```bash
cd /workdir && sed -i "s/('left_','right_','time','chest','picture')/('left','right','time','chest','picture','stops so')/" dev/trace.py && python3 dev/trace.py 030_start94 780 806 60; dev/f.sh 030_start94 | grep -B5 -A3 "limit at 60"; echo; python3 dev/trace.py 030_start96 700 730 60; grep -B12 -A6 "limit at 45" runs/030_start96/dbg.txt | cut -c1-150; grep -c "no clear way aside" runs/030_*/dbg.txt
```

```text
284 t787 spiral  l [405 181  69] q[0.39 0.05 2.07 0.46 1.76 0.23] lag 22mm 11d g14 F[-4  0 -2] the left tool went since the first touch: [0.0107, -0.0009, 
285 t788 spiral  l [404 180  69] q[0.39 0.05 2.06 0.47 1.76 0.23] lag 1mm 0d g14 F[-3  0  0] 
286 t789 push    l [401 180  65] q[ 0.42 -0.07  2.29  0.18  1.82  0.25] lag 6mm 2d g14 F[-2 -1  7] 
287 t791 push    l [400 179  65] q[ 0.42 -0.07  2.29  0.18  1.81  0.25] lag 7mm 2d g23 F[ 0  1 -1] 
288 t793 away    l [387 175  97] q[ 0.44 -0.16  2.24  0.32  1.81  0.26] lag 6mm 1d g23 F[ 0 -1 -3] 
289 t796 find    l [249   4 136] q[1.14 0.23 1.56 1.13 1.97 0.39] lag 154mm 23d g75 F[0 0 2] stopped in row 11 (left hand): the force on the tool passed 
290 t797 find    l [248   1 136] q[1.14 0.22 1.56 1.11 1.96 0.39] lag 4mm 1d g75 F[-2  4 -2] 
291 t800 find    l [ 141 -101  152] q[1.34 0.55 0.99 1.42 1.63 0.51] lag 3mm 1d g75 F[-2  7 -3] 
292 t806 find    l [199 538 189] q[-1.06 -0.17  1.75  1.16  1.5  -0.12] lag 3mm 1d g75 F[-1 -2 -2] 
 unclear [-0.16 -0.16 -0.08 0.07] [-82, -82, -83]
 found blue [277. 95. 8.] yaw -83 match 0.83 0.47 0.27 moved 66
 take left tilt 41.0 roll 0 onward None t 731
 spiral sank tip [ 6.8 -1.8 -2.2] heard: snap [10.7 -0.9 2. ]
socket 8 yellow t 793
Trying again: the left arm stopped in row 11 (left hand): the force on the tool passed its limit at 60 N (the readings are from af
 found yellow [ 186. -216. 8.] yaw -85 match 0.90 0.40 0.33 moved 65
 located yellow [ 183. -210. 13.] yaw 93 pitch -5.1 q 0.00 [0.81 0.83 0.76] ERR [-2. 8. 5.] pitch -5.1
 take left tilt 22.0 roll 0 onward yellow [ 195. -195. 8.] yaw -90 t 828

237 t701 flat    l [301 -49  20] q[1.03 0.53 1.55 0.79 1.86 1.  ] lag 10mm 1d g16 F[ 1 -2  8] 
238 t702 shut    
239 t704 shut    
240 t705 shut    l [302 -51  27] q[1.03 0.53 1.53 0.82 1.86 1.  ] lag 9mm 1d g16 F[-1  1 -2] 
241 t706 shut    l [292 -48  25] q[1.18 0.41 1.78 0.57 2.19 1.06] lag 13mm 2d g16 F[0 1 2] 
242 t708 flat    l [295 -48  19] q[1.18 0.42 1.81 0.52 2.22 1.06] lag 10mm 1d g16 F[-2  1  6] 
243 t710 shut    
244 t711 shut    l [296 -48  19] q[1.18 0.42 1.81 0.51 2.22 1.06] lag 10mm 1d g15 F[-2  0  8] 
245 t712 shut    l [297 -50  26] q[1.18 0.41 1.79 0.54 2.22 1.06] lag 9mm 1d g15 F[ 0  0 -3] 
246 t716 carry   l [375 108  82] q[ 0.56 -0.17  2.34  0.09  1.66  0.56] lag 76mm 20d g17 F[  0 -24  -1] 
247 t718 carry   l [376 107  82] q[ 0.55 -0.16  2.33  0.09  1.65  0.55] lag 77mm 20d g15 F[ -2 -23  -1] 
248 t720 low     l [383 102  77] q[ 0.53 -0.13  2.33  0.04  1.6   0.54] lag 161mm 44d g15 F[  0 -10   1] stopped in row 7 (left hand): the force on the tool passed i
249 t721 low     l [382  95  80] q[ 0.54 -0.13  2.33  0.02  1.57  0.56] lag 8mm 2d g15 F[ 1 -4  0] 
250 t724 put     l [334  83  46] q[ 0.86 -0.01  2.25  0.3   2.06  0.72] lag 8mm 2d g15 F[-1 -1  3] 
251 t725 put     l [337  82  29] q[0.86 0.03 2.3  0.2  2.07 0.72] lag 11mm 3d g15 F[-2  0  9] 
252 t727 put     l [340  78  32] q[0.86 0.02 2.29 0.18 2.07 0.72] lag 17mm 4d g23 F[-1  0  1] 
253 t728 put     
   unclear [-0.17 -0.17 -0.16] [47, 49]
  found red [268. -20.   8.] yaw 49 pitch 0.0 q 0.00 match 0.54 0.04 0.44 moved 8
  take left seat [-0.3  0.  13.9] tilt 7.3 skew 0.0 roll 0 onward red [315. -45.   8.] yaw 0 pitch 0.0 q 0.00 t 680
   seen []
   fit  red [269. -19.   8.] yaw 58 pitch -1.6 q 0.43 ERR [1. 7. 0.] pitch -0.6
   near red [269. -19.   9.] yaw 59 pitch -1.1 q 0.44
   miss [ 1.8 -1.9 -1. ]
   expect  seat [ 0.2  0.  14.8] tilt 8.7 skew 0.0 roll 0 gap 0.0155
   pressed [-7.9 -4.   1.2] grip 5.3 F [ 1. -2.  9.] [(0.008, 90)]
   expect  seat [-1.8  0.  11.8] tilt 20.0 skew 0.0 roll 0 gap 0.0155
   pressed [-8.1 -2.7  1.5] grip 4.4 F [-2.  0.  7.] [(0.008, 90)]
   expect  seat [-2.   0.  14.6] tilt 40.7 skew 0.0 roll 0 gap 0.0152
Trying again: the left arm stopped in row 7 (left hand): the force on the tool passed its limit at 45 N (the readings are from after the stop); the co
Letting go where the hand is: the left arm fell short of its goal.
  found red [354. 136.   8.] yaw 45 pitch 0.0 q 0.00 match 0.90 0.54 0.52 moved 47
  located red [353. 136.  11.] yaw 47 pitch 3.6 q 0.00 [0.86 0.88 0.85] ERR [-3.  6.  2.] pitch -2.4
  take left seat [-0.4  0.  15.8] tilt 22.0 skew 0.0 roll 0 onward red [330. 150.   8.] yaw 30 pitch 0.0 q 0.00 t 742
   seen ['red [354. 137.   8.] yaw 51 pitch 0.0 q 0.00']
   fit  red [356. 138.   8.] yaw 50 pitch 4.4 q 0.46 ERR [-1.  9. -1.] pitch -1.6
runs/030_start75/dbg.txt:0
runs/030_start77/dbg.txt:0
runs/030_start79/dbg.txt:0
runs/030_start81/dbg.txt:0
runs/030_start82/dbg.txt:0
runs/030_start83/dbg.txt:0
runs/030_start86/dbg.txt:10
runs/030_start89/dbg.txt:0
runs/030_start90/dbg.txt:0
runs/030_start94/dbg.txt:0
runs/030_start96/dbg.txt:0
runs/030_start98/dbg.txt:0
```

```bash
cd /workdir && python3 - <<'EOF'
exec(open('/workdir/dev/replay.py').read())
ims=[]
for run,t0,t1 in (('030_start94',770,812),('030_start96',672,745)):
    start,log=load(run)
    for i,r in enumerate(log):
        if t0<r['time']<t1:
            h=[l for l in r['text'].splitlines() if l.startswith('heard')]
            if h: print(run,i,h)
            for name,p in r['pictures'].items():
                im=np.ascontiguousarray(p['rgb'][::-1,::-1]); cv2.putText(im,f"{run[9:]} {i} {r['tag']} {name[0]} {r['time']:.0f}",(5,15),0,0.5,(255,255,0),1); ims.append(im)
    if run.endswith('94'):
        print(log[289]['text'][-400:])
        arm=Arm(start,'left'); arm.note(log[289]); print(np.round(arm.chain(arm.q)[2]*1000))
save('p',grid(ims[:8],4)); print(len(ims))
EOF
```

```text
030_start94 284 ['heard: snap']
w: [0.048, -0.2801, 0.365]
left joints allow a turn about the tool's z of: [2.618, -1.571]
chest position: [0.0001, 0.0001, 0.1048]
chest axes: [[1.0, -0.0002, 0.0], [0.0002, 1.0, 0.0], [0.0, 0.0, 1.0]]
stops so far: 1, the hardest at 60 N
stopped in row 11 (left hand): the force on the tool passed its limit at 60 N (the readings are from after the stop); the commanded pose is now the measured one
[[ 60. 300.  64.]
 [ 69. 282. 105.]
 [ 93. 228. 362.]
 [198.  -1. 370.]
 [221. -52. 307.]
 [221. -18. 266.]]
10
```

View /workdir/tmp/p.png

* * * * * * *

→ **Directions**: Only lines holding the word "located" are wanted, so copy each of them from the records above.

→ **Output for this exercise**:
 located yellow [ 183. -210. 13.] yaw 93 pitch -5.1 q 0.00 [0.81 0.83 0.76] ERR [-2. 8. 5.] pitch -5.1
  located red [353. 136.  11.] yaw 47 pitch 3.6 q 0.00 [0.86 0.88 0.85] ERR [-3.  6.  2.] pitch -2.4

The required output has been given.